Copyright © Caren Coles, 2021

© Сабова А., перевод, 2023

© ООО «Издательство АСТ», 2024

* * *

Моим родителям


Пролог

Покосившийся и осевший особняк Эштон-хаус напоминает согбенного годами сумасшедшего. Как я могла знать в тот первый день, что его обитатели так же уродливы, как эти бесформенные бревна, так же убоги, искалечены и больны – разумом и духом? Возможно, это они заразили меня. Или безумие сочилось прямо из болота, окутанного ядовитыми испарениями, растворялось в самом воздухе, которым мы дышали, – и никто из нас не смог скрыться. Никто.


Глава 1

Заросли боярышника укроют меня, под защитой их беспощадных шипов я дождусь рассвета. Звезды скрылись за облаками, и я осталась совсем одна посреди болота, со всеми его канавками и ручейками, стоячей водой и жадной до человеческой плоти трясиной.

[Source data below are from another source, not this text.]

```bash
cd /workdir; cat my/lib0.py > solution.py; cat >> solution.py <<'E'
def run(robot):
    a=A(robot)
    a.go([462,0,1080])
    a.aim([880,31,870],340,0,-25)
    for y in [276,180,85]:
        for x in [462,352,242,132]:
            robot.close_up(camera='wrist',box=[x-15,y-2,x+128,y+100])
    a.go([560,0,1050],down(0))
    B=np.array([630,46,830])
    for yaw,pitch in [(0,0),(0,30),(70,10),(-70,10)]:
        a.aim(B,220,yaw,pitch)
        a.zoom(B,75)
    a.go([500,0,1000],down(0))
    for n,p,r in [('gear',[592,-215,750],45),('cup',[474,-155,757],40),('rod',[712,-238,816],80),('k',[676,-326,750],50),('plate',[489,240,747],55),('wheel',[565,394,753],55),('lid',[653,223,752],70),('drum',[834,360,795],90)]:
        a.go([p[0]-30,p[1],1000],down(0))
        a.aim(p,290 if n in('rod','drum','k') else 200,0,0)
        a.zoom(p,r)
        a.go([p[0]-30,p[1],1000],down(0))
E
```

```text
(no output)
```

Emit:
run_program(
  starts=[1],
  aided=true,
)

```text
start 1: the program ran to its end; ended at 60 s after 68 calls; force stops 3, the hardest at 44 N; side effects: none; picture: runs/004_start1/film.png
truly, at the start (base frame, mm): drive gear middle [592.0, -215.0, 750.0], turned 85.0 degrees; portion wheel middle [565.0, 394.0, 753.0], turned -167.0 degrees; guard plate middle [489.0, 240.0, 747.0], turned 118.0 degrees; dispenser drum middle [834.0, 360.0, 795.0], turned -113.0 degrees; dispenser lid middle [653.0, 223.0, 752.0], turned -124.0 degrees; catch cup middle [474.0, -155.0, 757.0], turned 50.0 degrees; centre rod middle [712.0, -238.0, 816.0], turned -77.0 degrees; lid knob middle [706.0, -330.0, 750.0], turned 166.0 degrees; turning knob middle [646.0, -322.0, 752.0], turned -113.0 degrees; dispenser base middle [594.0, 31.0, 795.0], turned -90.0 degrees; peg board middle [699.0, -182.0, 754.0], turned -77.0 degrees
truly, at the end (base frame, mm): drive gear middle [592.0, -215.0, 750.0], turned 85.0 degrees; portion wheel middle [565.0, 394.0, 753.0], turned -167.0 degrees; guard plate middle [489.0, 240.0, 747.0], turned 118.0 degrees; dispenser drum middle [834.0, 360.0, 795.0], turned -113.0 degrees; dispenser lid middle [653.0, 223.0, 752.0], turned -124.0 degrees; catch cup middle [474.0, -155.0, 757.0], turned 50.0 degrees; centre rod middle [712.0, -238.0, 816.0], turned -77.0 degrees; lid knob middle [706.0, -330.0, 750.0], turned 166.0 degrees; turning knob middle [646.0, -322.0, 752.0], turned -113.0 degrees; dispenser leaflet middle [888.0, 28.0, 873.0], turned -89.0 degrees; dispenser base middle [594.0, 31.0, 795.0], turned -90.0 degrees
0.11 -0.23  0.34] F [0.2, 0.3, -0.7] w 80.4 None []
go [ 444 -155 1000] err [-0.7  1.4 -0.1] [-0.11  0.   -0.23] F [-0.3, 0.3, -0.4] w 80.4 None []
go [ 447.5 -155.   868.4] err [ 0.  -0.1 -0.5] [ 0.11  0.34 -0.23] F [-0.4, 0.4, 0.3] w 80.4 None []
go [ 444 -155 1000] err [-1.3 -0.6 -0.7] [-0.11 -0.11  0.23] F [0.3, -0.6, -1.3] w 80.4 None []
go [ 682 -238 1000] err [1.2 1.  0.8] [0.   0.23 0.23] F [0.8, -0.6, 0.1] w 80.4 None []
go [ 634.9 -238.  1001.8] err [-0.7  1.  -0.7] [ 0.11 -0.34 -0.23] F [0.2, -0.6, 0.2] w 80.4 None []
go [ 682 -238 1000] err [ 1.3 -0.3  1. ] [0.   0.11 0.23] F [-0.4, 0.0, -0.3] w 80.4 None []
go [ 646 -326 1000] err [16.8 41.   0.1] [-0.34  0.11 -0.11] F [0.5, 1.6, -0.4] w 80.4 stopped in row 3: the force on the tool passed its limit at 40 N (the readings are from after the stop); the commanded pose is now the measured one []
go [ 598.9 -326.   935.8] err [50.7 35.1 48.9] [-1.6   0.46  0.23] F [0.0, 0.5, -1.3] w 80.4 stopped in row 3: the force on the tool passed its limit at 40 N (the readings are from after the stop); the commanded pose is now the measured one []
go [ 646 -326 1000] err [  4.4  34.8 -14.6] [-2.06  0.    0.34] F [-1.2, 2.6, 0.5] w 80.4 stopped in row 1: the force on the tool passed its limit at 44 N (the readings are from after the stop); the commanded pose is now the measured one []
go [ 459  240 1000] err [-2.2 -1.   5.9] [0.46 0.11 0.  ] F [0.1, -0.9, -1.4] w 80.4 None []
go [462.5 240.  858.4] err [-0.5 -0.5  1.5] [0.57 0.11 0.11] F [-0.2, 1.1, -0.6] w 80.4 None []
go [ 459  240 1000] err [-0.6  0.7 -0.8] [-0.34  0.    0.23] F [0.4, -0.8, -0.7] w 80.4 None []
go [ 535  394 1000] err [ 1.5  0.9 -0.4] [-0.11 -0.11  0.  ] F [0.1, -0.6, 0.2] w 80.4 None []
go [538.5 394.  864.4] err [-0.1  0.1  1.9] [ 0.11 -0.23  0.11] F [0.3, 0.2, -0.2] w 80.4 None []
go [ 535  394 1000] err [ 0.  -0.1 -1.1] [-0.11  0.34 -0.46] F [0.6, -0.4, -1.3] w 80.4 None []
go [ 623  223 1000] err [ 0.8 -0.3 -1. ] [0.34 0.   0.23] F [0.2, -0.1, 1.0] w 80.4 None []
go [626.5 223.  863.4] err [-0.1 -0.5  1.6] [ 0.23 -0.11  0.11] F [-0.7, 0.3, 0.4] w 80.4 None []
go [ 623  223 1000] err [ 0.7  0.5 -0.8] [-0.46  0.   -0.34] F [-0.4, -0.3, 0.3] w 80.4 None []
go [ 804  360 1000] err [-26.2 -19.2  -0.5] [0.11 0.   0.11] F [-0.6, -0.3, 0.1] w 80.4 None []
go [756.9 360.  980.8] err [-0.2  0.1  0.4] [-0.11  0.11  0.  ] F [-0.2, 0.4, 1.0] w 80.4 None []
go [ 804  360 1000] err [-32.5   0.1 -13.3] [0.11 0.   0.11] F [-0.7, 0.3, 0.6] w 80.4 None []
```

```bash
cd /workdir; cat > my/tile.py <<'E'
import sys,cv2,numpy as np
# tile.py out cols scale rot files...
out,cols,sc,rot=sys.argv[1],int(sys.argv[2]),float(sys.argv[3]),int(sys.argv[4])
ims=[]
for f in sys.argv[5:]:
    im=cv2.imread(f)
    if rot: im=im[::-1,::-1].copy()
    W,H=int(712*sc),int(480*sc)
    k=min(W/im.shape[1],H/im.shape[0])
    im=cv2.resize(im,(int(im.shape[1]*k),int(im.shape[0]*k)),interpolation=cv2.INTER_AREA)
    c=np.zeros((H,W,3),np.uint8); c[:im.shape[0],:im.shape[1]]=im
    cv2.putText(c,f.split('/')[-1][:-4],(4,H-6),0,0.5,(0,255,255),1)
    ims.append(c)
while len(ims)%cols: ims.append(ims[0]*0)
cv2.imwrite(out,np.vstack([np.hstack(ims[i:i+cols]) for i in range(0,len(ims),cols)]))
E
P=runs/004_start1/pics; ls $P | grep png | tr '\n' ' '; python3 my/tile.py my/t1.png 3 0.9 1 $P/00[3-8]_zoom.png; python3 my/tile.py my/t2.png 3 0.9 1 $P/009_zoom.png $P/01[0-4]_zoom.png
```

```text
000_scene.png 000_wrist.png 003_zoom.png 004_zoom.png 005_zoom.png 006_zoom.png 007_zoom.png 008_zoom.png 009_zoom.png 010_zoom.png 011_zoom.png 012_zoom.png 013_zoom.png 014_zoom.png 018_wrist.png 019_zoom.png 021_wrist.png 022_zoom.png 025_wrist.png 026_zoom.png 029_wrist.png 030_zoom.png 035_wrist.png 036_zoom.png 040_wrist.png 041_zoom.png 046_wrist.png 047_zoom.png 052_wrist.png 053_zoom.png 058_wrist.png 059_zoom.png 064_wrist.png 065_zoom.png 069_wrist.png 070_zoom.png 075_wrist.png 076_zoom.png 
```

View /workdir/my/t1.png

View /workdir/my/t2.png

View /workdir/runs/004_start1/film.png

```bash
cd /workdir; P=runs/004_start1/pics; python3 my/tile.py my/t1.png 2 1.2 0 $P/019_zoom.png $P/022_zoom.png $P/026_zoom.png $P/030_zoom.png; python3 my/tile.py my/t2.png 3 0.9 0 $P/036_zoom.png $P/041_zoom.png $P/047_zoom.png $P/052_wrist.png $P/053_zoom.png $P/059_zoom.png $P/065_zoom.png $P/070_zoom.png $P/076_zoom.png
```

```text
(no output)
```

Конечно, болото может поглотить меня. Мне плохо, я ослабла от голода, и здесь холодно, так холодно, но, может быть, оно все же пощадит меня. В конце концов, мы с ним старые друзья. Оно хорошо меня знает. Ночной холод пробирает до костей. Волны озноба пробегают по телу снова и снова. Так хочется домой, но дома больше нет – только не для меня.

В деревьях словно призрак мелькает фигура, она все ближе. Этот человек пришел убить меня, или даже хуже. Дышать. Надо дышать. Он пройдет мимо, если я замру и не издам ни звука, и буду держать рот открытым, чтобы он не услышал, как стучат мои зубы.

Он оглядывается направо и налево. И наконец смотрит прямо перед собой – на меня.

Он улыбается.

Я вскакиваю и бросаюсь бежать. Везде вода, вода и тьма.

Он почти добрался до меня, он скользит и едет на неверной болотистой почве, его руки распростерты, как у пугала. Упади, пожалуйста, упади. Пусть болото заберет тебя, утянет тебя на дно, скроет твое лицо. Пусть болото заберет тебя и спасет меня.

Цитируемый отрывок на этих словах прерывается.